Winterhelle's Spark clambered over a partially submerged root wad, half in and half out of the Madison River. Ice clung to his coat and face, giving the youngster the wizened look of Old Man Winter. Eric Trapp, his owner, was up to his knees in river water, watching his dog.
The Madison, of course, is Montana's world-class trout stream, but in November it's duck country. We were hunting on a private ranch owned by a consortium of doctors and managed by an on-site wildlife biologist, Mike Atcinson, who just so happens to be Trapp's personal friend. Sometimes it helps to know people in high places.
We'd had mallards buzzing our small decoy spread all morning, but most had flared at the last minute, giving us iffy shots at best. Trapp finally managed to scratch down a drake, but it hit the river swimming. It paddled to the root wad, crawled up the bank, and disappeared. Trapp's dog charged across the river, spray flying. But with more birds coming in, Trapp decided to call him back and pick up the duck later.
I had that figured for a mistake. It pains me to admit it, but I've wounded scores of ducks that have disappeared under ice-rimmed banks or swum to the far shore, never to be seen again. Some drift around a bend, others vanish into the reeds. Either way, they're gone. But now, two hours later, we were back, and Trapp was encouraging Scooby Doo (that's what you get when you let your pre-school aged kids give your dog his informal name) to move into the tangle of roots where we'd last seen his wounded quacker.
Suddenly, Scooby tensed and began burrowing deep into the branches, half his muscular body buried in the root wad.

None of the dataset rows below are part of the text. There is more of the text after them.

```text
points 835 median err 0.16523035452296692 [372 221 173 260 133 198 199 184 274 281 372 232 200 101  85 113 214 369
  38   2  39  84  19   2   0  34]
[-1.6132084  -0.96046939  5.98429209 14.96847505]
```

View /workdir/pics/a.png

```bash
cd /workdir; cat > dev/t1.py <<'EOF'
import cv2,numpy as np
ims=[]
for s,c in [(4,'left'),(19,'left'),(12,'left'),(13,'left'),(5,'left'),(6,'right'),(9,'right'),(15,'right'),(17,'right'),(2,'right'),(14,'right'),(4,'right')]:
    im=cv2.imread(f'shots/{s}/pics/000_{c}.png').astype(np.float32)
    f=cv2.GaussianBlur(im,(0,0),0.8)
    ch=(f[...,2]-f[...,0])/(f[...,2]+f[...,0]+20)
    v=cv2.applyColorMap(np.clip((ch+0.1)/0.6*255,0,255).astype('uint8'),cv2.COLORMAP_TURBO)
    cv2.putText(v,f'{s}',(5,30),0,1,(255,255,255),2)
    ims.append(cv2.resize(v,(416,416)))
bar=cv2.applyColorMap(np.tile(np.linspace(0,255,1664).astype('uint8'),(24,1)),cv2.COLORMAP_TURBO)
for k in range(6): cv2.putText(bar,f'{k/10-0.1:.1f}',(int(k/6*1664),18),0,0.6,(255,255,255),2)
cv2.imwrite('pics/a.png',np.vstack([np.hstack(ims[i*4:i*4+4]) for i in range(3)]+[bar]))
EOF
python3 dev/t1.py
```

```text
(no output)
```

He backed out a minute later with a very dead duck in his mouth. I raised a cheer. The duck, as it turned out, was minus its head. Back in the blind, Atcinson mentioned he'd seen something dark and feline dart away from the bank. A mink, apparently, had got to the duck before Scooby had. Regardless, it was an impressive display of canine determination.
"Good boy, Scooby!" Trapp said. The leggy pudelpointer skittered around his owner's feet, mighty pleased with himself and more than happy to have another go at it.
With fewer than 2,000 pudelpointers in the entire U.S., this isn't a dog you're likely to see in the field, and if you did you might not recognize it as such. To the uninitiated--count me among them--they look very similar to several other German imports: Drahthaars, German wirehaired pointers and griffons. Scooby Doo is tall (the breed standard is between 22 and 26 inches at the shoulder), leggy, and strikingly handsome, with the mustachioed good looks of a WW1 German artillery officer.
His coat is wiry and stiff and a soft mocha brown, but Trapp tells me that the movers and shakers in the pudelpointer world are still breeding for coat consistency, and that some of the dogs have much flatter coats than others. For what it's worth, on our duck-hunting trip Scooby was so covered with ice he almost tinkled when he walked, but I never saw him shiver, despite sitting outside our blind for two hours with temperatures in the high twenties and low thirties.